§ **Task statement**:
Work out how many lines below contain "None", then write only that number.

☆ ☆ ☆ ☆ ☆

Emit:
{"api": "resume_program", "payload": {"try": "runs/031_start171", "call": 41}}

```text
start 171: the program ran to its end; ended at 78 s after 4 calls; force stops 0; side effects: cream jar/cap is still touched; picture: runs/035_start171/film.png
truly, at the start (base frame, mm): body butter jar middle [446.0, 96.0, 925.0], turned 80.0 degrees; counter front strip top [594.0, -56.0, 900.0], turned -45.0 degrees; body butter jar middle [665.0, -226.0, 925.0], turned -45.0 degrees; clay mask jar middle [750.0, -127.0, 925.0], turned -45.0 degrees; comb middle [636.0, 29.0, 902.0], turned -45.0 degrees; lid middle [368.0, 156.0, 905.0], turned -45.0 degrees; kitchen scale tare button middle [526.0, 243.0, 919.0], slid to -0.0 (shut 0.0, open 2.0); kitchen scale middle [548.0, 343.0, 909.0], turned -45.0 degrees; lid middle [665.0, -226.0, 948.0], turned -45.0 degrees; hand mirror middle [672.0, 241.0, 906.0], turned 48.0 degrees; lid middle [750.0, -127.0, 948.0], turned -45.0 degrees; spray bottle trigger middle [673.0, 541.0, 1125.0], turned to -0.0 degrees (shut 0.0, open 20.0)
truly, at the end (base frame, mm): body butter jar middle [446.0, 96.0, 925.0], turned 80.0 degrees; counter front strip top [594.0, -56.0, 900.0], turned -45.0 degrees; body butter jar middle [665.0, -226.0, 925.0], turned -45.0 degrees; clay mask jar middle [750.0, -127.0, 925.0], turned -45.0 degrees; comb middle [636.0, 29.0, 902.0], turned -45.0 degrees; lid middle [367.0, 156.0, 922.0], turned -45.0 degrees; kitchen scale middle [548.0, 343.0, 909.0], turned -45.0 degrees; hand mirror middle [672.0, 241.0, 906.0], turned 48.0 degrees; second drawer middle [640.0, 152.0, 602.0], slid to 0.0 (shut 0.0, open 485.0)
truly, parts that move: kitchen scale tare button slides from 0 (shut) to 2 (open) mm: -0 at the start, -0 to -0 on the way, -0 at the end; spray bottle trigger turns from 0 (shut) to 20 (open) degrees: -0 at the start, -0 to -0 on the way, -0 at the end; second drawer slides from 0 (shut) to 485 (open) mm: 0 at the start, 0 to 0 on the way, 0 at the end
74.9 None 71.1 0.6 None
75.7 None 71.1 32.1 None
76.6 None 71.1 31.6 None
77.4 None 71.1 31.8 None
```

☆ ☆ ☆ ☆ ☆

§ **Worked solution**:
4